A jury found Posada not guilty of perjury about how he entered the country and his role in nine bombings of Cuban tourist spots in 1997. Abascal then disappeared from the public eye — until word filtered to Miami that he was back in Cuba.
Still unclear is whether Abascal was sent to South Florida by Cuban intelligence — like the five spies convicted in 2001 and sentenced to lengthy prison terms — or ran into economic problems here and decided to sell his services to Havana and the FBI.
Court documents filed in the Alvarez and Posada cases showed Abascal wanted the FBI’s money and its help in obtaining U.S. citizenship and retaining disability payments for a workplace injury, although he had violated income-tax and other regulations.
“Abascal’s sole motivation was pure, unadulterated greed,” said Chris Simmons, a retired Pentagon counterintelligence expert on Cuba who reviewed some of the documents on Abascal’s background.

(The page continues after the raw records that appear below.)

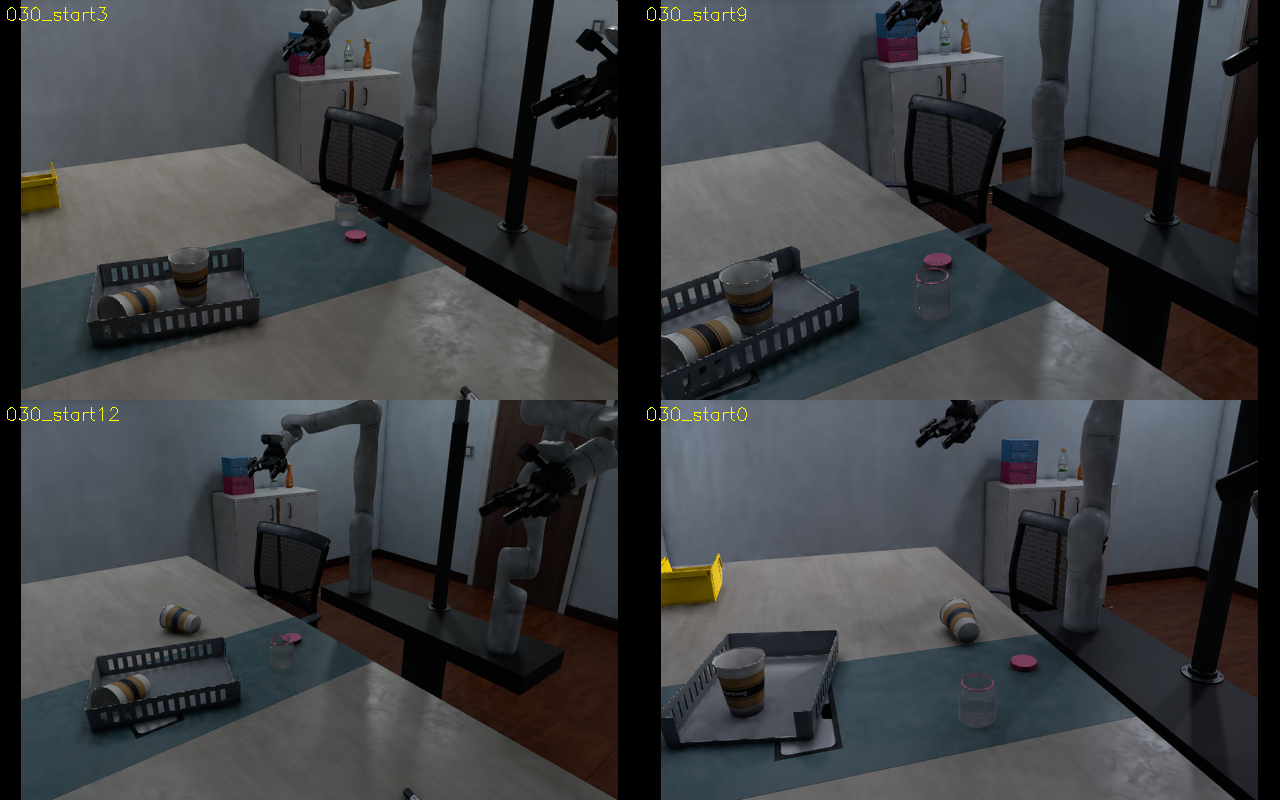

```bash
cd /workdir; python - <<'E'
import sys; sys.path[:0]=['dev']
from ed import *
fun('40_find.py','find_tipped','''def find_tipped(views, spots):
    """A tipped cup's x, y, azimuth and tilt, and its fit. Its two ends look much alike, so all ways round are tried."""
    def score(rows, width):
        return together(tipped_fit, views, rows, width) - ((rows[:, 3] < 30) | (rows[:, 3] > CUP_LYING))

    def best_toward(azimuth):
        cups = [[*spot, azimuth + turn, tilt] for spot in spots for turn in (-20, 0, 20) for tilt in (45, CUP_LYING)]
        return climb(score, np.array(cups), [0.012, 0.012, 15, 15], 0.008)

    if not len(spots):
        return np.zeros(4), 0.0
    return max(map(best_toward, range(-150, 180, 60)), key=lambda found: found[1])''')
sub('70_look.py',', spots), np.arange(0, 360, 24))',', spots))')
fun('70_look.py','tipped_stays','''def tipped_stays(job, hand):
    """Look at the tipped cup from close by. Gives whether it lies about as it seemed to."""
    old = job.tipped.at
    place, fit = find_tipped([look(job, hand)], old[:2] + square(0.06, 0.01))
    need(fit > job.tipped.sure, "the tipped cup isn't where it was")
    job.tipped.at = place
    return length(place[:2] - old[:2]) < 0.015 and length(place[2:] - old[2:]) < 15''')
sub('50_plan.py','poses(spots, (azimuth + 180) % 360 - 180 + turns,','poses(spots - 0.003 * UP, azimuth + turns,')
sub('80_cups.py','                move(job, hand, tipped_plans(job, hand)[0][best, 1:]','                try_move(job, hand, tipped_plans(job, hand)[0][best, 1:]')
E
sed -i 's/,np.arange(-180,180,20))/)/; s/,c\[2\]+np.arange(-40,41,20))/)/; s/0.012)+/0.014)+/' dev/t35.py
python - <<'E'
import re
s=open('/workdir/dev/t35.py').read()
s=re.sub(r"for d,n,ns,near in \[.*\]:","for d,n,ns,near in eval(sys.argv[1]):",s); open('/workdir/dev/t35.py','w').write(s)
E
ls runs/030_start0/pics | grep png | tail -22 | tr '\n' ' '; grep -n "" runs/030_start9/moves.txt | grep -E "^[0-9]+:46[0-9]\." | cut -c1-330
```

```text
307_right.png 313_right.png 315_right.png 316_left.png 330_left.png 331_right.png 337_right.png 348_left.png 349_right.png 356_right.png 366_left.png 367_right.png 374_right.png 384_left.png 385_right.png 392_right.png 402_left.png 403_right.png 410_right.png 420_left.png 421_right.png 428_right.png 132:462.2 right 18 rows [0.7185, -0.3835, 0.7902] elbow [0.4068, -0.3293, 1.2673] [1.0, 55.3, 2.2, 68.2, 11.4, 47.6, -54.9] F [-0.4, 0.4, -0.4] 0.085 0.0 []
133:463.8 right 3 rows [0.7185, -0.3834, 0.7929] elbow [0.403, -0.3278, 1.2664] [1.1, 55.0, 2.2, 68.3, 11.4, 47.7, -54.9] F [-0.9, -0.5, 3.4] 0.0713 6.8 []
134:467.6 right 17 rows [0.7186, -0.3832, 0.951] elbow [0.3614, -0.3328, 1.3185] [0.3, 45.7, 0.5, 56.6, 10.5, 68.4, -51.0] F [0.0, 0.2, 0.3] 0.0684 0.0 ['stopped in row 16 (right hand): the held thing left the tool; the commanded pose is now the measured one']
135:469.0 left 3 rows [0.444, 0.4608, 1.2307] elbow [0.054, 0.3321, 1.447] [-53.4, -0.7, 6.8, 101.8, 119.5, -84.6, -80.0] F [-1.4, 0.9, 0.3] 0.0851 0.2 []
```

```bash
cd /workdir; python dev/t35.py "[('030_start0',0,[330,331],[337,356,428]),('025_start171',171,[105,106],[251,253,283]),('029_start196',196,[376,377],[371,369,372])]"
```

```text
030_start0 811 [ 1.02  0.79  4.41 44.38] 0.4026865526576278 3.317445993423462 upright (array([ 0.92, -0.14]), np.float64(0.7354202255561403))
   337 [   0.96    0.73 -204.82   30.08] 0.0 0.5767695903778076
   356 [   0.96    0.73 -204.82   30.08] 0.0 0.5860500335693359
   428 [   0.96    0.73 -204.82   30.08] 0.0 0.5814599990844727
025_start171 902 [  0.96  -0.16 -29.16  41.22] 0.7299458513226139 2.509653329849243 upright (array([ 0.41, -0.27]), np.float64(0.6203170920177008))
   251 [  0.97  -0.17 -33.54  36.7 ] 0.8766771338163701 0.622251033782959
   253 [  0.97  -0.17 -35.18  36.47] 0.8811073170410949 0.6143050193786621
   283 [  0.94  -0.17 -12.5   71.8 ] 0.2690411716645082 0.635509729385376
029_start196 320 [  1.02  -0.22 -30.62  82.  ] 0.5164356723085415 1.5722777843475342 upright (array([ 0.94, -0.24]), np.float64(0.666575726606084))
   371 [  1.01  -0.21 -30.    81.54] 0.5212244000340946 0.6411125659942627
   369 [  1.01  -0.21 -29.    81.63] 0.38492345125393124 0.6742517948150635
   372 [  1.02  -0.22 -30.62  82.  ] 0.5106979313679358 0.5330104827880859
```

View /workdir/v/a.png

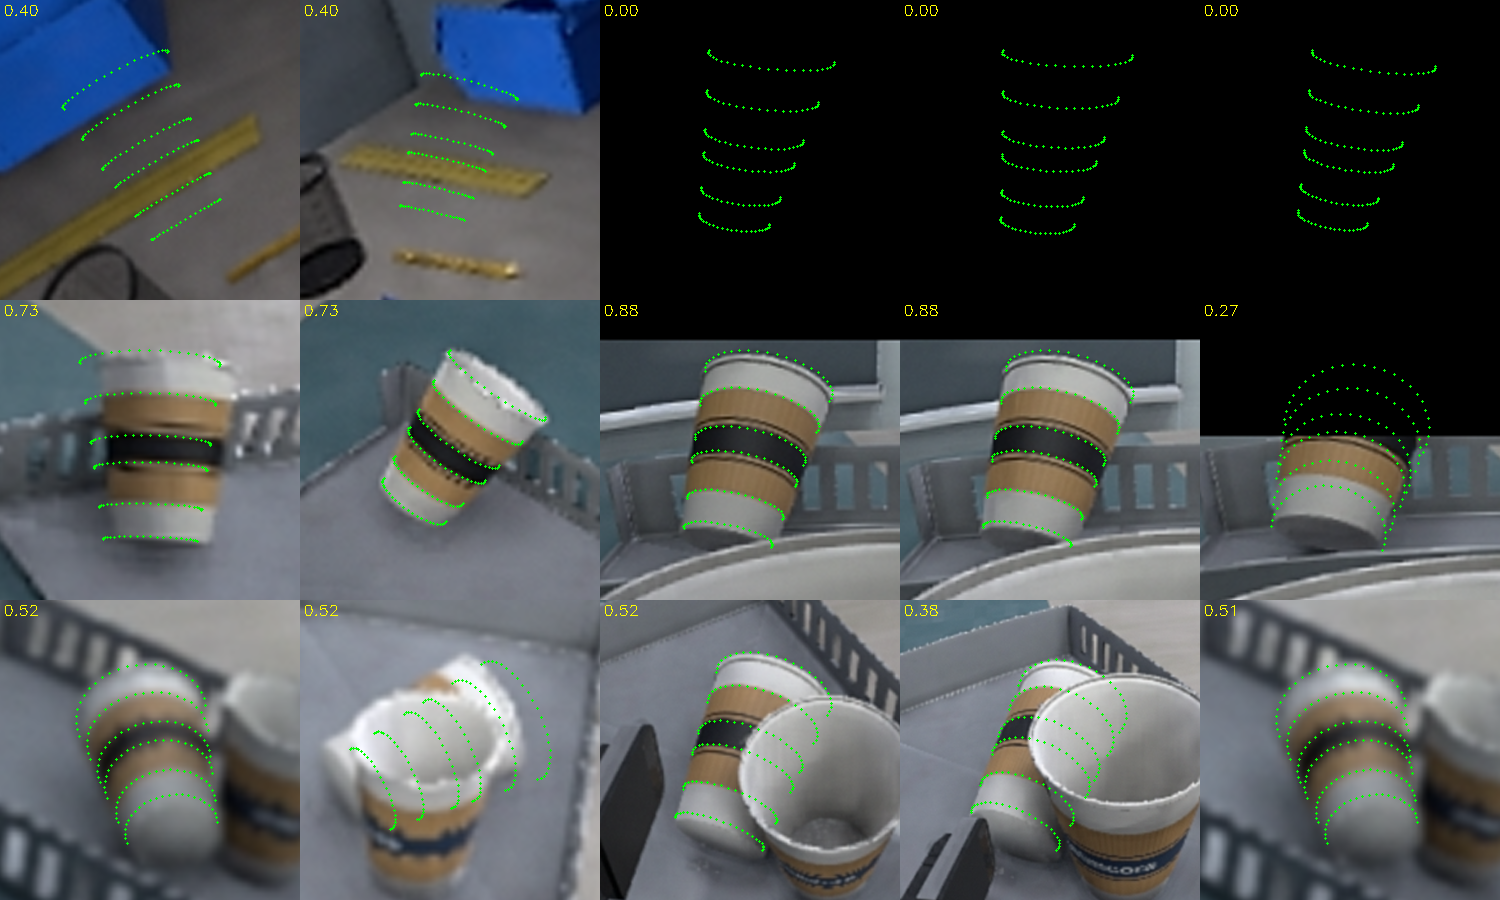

But Simmons added that he has no doubt Abascal was “an agent of Cuban intelligence” prior to his arrival in Miami, and was “trained and targeted” against Alvarez, Posada, Mitat and other exiles.
“Havana’s ability to [also] run Abascal as an FBI informant is reminiscent of its past successes,” he added, like Juan Pablo Roque, a Havana spy and FBI informant who played a key role in Cuba’s shoot-down of two Brothers to the Rescue planes in 1996 that left four dead.